5. I noticed that only some requirements were hit with the current correction…
      ◦ Current Pct. Loss:-13.65%
      ◦ Current Trade Days: 15
      ◦ Current Legs: 1
   Which means that we most likely have another leg to go on average and this adds to ‘trade days.

   So, looking at the sample size for 50 trade days and Pct. Loss less than -10% is too small for me.
   Looking at an average of -13.64% Pct. Loss over 10 data points:
        Gives an average of…
       ◦ Pct.

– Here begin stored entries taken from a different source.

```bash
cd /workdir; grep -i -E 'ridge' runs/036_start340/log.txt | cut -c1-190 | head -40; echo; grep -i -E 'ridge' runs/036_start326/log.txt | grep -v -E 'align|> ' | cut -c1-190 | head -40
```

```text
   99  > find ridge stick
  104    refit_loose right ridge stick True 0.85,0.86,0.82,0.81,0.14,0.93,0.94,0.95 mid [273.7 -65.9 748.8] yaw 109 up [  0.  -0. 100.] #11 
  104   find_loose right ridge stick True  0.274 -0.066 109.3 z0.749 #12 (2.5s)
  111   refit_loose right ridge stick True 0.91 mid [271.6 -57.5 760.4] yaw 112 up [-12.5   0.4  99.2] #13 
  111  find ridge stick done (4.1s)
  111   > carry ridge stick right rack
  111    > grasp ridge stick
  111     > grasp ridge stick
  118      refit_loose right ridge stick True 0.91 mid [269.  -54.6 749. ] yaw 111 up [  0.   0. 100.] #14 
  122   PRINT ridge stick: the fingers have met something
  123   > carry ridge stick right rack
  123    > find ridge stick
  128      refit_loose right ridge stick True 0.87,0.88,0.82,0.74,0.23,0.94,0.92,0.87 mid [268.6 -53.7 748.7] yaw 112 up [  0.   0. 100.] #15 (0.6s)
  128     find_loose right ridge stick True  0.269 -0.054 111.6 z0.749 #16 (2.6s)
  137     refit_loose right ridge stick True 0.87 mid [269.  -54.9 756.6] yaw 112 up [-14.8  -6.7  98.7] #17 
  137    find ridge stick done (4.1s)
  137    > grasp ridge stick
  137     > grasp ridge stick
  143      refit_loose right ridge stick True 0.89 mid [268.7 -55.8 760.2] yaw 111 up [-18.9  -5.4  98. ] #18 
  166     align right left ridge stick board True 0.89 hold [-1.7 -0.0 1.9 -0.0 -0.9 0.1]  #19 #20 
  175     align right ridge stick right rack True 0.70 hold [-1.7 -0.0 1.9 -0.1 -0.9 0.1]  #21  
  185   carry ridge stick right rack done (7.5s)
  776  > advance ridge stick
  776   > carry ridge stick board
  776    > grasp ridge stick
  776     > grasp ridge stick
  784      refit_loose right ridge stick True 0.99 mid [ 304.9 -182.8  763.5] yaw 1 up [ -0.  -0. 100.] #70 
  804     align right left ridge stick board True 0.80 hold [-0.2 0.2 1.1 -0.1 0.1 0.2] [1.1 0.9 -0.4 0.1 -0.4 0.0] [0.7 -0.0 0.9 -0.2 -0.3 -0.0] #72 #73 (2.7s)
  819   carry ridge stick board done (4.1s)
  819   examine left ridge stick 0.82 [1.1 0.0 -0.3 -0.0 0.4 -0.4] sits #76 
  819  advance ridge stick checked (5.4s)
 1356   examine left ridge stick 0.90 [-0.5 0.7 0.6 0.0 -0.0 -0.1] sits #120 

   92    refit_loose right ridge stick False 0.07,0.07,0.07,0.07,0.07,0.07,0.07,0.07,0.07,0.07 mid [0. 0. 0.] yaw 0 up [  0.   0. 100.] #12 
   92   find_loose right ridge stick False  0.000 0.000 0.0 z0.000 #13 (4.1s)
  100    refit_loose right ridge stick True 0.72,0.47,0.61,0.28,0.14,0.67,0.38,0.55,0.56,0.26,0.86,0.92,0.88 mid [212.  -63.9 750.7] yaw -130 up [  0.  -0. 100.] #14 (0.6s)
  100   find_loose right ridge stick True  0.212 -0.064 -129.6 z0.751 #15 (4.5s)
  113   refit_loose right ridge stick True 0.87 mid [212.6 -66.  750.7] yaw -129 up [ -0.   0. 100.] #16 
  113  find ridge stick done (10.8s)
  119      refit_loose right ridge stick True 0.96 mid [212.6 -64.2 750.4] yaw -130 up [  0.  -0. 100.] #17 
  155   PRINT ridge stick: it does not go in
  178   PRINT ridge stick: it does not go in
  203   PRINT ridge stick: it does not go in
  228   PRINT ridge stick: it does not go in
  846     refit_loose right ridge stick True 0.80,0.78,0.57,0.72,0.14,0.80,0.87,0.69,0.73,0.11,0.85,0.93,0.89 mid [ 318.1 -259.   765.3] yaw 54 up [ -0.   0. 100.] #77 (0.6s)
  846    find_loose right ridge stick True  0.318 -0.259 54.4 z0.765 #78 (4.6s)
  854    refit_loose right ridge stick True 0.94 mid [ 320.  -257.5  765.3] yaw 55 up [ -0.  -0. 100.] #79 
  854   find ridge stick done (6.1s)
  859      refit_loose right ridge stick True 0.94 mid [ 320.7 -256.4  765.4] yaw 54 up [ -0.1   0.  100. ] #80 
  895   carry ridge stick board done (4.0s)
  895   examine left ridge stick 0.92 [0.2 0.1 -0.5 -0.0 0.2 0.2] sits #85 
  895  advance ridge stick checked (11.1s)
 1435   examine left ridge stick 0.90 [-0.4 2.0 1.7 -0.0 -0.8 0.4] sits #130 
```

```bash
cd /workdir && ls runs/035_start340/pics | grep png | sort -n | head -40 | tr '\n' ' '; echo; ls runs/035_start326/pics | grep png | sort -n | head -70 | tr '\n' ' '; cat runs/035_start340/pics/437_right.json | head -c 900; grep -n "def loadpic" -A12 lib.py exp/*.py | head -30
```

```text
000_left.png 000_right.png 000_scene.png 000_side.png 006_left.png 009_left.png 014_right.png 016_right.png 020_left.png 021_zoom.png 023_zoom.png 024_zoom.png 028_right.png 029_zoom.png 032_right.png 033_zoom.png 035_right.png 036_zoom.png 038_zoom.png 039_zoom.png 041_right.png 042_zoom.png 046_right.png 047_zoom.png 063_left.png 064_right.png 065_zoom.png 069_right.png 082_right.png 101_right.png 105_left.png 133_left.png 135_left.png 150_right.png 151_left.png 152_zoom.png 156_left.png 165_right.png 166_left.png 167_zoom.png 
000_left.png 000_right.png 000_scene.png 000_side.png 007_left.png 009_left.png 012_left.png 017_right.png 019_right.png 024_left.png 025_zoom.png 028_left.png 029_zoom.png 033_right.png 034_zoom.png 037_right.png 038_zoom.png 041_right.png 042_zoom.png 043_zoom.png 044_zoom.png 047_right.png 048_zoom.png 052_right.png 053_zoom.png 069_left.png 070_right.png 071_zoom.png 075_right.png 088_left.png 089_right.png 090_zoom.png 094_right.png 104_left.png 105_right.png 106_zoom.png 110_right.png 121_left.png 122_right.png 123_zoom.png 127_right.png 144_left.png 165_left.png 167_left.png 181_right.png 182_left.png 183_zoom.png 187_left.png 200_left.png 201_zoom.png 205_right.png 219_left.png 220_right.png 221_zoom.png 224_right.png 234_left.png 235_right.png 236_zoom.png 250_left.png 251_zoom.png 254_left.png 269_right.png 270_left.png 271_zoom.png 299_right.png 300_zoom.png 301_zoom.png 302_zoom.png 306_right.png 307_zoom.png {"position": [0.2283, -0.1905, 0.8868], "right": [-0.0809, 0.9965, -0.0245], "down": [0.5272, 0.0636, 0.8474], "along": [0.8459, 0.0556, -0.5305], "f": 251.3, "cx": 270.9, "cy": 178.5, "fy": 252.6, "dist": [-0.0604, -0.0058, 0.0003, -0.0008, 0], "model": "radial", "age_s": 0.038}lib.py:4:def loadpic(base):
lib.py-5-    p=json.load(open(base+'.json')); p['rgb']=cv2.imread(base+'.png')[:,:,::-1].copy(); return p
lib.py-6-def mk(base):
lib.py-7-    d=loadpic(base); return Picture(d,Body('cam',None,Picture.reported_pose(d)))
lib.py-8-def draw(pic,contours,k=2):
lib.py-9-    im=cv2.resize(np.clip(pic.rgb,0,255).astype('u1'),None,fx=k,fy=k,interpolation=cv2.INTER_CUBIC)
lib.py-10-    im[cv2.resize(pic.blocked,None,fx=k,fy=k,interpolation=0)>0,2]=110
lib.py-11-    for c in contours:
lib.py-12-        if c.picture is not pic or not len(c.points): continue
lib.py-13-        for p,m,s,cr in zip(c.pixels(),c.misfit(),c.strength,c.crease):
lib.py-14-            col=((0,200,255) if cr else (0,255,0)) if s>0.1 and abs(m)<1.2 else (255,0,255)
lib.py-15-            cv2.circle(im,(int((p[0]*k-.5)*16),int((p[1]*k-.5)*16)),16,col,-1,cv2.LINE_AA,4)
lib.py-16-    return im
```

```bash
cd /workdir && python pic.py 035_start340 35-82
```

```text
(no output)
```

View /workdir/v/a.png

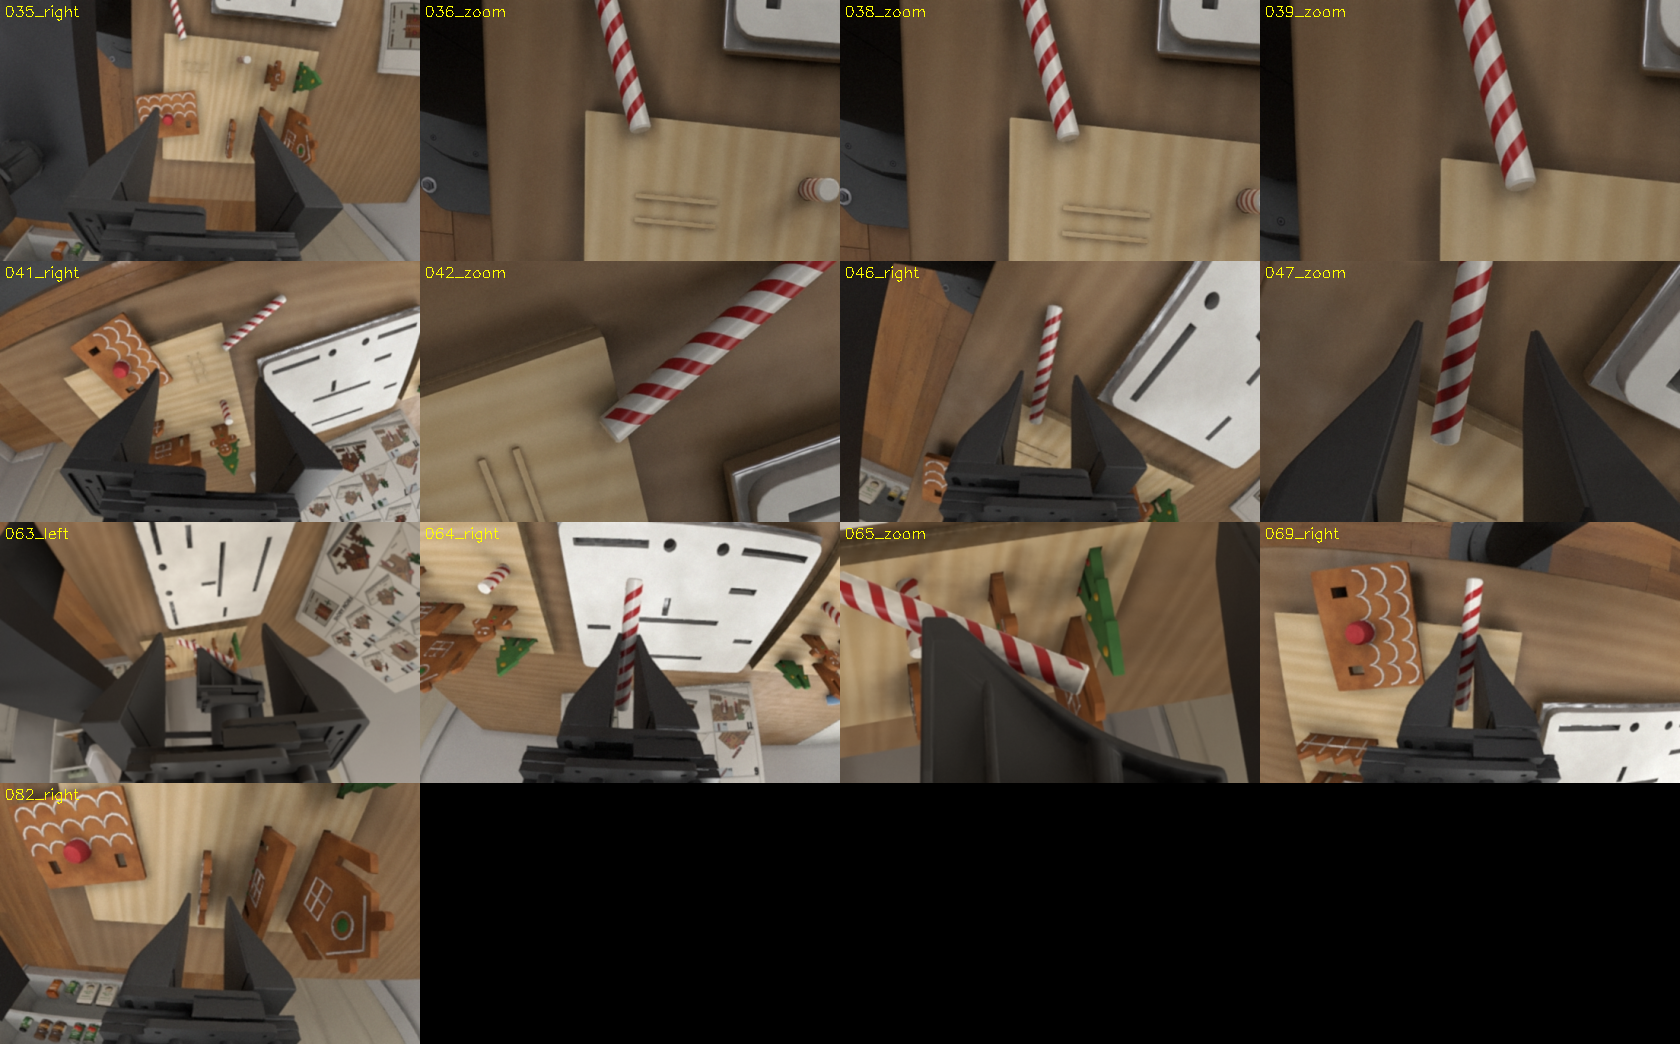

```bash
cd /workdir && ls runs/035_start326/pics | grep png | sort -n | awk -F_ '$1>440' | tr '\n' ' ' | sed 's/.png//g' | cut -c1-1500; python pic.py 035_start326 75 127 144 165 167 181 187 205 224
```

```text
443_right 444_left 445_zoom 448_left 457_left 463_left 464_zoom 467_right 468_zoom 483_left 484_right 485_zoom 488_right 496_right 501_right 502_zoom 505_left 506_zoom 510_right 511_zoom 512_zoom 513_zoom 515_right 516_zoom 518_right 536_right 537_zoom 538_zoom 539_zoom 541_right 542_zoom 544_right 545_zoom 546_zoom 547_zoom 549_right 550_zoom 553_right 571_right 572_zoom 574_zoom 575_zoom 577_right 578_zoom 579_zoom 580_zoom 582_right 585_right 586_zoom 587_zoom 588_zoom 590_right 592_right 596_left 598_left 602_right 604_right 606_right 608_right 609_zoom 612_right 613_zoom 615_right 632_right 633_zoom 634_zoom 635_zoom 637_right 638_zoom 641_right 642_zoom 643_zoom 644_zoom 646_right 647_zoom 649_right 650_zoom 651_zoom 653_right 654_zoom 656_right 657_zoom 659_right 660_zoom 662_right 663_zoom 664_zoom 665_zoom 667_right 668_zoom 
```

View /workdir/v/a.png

Loss: -13.64%
       ◦ Trade Days: 24.1
       ◦ Bottom day: Likely a Monday
       ◦ Bottom Date: 3 of 10 beginning of month, 4 of 10 mid of month, 3 of 10 end of month, and slight preference to September
       ◦ Rally % Gain: 14.748%
       ◦ Rally Duration: 39
       ◦ Legs: 2
   Which means that we most likely have another leg to go on average and this adds to ‘trade days.

Conclusion:
Combining these two analysis (4. and 5. above), 2 legs is the norm with Rally % Gain: 14.748% to 22.096363636364% after the correction is done, and an average rally of about 39 days or higher which would put us on a day before May 2025 or June 2025 expiration.

A 14.748% rally gain from the bottom would put us close but below QQQ highs (~536) so 22.096363636364% would be an extra nice gain to go past All Time Highs.

Rally-duration-greater-than-50-AND-Average-Pct-Loss-of-13.64percent
Alvint Sheth

nice work @zephyr!

Julien Tran

Nice job!

Jesse Bacorro

With these numbers and timelines, we might not quite profit from the QQQ 540/550 before the May. Hope the losses can be offset by the QQQ 525/535, and hoping we can hold that all way to expiry ????

CK

Could today count as the beginning of a rally or does the fact that we closed lower than open (red candle) invalidate that?

CK

Yeah, today was a bit frustrating. So if I’m understanding correctly, today can still be the beginning of a bounce towards 500-505, but it’s highly unlikely to be the beginning of a correction bottom, and we should have a second leg lower after the bounce. Correct?

NeverGonnaLetYouDown

Say the market bounces to 503 and we execute your plan, where would be the values of Baratheon and Targaryen at that moment, approximately?

BERNARD LEMOINE

If tomorrow’s PPI report also comes in under expectations it could solidify a rebound. I can see that happening tomorrow.